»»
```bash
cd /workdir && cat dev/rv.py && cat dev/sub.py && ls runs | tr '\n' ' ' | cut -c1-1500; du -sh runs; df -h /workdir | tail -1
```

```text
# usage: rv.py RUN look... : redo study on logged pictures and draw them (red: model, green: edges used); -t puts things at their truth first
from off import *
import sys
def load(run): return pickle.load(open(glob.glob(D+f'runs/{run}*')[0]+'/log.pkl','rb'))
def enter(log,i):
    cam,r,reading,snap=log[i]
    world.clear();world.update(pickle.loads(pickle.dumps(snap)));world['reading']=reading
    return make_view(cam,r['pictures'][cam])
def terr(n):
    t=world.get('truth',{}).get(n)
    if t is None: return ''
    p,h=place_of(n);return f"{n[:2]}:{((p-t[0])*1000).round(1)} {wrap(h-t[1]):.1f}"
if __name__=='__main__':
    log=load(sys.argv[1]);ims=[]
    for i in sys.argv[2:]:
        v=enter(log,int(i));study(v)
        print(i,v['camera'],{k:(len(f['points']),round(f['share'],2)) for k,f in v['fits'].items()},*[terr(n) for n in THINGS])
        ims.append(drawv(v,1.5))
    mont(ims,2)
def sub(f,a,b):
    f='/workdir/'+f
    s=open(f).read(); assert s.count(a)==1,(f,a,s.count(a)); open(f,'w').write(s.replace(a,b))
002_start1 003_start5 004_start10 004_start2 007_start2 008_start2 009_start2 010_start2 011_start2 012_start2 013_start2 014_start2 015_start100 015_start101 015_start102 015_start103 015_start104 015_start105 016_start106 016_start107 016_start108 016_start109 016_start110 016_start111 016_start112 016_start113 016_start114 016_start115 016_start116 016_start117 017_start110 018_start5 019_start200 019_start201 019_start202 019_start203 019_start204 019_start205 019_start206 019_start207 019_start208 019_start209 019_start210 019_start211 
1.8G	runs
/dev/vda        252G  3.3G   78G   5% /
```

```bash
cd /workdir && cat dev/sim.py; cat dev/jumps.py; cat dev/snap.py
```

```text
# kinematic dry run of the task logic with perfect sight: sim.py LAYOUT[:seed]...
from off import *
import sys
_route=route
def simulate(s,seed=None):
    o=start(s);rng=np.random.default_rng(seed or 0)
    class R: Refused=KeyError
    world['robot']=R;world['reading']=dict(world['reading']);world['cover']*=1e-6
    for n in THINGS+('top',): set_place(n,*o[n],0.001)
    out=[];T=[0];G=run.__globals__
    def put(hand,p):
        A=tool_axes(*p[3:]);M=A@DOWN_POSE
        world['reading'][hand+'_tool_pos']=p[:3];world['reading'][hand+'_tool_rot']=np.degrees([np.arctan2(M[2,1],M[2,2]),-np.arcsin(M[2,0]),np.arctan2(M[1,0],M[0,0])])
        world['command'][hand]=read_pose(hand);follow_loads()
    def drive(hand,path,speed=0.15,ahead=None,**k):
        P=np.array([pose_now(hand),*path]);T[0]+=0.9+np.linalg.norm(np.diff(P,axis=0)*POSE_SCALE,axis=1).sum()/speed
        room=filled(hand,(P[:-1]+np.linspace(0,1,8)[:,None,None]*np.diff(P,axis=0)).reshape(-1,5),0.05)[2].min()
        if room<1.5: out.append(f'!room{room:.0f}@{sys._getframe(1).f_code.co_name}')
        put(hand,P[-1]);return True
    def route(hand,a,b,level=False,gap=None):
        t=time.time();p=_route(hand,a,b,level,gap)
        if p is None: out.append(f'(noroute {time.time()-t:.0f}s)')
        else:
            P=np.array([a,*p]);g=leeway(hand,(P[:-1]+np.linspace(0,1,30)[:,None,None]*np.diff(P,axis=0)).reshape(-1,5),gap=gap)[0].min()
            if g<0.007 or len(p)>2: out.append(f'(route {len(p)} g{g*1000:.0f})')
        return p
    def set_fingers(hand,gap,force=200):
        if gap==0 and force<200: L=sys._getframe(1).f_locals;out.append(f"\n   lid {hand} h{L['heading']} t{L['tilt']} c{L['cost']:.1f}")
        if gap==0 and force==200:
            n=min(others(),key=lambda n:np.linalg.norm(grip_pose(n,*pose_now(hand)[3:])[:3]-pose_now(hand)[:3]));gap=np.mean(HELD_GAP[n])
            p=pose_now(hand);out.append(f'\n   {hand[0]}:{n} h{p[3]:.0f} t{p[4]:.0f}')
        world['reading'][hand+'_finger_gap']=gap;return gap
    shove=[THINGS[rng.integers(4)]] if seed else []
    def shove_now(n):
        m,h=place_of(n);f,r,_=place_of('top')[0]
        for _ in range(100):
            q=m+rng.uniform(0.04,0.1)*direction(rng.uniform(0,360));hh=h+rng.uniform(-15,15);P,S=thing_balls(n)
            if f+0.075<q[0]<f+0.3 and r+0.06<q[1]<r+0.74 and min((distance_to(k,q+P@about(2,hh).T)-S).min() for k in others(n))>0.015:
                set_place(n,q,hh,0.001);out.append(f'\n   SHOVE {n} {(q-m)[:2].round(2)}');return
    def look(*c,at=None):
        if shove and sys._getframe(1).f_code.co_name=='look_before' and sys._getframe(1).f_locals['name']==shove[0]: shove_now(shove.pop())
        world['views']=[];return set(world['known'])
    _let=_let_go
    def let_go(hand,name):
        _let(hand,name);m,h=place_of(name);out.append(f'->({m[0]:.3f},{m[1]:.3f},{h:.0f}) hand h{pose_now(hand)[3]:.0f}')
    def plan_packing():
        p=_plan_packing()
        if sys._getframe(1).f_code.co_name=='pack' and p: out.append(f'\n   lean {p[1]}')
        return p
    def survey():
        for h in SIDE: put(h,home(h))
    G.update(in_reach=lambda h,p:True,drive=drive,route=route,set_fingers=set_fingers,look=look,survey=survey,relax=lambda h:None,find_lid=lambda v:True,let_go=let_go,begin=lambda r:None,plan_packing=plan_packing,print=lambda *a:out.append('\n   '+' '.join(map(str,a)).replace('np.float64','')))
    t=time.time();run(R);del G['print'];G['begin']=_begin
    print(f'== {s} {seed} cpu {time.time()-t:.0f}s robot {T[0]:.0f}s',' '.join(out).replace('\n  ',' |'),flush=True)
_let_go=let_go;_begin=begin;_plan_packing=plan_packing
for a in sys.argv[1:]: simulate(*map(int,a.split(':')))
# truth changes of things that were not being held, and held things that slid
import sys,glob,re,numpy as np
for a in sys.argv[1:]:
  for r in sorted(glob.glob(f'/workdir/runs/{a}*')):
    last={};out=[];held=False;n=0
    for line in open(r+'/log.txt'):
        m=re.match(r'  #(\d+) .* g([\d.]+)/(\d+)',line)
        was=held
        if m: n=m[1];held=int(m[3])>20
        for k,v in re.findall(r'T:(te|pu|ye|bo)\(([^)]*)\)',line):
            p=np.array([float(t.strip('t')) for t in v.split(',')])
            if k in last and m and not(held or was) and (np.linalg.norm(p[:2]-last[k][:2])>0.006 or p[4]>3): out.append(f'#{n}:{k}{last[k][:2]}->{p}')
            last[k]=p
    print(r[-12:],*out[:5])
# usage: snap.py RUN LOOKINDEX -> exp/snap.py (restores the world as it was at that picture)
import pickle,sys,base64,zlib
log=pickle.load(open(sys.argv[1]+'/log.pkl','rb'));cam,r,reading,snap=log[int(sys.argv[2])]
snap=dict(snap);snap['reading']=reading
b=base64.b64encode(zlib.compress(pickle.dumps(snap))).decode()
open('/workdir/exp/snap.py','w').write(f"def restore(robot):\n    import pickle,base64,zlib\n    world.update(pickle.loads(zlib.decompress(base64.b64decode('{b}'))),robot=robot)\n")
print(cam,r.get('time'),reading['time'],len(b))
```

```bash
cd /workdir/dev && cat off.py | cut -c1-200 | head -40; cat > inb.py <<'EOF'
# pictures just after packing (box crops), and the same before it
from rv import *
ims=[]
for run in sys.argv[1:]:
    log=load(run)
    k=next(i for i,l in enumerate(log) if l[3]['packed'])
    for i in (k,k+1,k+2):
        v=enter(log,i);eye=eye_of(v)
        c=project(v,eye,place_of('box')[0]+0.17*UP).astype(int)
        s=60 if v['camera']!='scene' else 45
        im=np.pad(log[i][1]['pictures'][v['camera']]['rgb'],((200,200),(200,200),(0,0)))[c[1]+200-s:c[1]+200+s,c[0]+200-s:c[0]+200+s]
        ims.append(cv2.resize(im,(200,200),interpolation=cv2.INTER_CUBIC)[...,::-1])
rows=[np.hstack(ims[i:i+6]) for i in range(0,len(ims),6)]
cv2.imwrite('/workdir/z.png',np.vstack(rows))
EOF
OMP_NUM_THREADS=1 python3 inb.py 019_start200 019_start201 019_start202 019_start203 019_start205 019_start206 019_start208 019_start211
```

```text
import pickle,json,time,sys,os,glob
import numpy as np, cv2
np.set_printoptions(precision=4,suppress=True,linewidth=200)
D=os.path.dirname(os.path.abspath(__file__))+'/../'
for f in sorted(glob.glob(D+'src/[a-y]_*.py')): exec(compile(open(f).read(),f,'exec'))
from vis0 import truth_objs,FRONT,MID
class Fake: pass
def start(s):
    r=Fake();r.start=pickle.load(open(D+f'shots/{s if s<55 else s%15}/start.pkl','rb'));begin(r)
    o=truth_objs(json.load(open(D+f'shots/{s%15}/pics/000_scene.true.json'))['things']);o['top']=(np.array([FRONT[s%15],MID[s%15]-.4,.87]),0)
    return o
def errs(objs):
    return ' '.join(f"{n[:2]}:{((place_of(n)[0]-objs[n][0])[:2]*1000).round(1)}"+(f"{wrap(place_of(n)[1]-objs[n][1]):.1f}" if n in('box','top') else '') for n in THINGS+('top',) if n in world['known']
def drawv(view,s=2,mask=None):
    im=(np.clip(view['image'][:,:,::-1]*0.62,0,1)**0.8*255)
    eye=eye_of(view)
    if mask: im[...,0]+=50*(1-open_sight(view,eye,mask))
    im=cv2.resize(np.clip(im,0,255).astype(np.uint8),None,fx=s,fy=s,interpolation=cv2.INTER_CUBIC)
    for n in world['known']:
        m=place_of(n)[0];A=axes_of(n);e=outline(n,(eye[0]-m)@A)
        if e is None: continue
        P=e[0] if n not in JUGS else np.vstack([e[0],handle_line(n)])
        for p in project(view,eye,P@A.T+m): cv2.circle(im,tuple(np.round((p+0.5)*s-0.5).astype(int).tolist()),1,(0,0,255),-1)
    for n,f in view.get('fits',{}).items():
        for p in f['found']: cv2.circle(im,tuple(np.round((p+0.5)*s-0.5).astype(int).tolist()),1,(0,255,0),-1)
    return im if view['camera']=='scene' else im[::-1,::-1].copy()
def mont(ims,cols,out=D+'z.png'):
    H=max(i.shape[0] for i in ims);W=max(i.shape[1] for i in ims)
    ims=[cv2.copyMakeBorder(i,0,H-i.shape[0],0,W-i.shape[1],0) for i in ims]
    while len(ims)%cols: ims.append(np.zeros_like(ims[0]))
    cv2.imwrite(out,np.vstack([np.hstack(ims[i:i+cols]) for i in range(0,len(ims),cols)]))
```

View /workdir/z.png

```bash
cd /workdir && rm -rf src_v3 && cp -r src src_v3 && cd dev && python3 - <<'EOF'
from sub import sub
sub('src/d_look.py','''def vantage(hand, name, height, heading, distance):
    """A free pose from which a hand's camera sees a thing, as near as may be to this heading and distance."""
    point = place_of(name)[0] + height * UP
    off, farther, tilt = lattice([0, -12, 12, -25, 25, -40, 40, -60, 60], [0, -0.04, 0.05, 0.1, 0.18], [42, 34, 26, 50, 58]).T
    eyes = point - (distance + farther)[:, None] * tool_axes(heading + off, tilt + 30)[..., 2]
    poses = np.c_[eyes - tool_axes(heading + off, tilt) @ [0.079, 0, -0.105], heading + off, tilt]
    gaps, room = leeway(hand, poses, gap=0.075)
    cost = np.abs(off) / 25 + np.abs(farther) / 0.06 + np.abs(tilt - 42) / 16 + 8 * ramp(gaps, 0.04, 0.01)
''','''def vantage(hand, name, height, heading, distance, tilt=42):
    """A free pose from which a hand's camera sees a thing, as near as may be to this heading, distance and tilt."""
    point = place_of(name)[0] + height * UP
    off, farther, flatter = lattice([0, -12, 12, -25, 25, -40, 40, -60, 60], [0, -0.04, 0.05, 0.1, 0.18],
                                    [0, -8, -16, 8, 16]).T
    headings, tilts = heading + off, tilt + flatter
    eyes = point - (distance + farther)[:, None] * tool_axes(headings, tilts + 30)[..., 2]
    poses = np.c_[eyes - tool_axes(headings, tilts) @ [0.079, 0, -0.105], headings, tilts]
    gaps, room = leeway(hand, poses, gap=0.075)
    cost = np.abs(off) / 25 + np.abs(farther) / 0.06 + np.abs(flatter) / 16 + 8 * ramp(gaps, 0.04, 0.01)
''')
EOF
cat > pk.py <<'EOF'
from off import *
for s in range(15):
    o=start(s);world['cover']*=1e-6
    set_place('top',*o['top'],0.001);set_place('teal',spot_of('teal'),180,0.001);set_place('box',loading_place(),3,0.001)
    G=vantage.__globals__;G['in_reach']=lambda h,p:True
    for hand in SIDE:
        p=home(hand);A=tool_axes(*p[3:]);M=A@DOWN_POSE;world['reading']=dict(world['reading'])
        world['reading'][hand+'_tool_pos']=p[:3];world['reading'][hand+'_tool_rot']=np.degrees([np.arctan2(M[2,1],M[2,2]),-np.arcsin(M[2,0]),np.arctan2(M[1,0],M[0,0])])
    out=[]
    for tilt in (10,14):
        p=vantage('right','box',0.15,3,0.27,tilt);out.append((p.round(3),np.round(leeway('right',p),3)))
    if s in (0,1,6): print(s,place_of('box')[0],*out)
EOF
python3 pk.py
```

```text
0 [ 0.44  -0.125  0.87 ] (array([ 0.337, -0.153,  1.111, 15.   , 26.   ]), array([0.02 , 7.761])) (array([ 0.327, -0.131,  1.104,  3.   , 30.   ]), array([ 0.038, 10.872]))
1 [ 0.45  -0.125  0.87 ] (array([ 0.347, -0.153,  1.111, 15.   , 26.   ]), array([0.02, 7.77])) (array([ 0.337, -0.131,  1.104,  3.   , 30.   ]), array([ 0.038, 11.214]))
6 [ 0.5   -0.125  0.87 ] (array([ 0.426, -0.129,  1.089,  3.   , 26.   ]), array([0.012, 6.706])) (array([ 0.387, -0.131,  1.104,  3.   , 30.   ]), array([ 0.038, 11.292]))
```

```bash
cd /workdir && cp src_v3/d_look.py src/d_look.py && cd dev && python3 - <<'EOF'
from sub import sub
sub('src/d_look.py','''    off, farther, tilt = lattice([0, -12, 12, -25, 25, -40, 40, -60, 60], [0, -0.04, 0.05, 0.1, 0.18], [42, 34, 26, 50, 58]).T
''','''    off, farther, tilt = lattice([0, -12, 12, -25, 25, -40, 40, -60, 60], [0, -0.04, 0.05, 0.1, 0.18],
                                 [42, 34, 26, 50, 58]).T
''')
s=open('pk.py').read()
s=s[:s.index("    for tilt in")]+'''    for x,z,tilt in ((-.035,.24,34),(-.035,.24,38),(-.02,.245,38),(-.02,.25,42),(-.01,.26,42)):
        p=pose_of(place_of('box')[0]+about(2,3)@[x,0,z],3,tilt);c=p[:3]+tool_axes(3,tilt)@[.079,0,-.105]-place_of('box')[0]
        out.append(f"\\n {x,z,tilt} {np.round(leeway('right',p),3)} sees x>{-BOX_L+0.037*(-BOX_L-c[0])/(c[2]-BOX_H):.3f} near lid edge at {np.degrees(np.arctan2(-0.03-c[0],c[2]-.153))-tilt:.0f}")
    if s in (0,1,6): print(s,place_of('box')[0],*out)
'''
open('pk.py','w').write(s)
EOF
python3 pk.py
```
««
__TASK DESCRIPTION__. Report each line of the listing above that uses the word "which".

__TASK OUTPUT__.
    """A free pose from which a hand's camera sees a thing, as near as may be to this heading and distance."""
    """A free pose from which a hand's camera sees a thing, as near as may be to this heading, distance and tilt."""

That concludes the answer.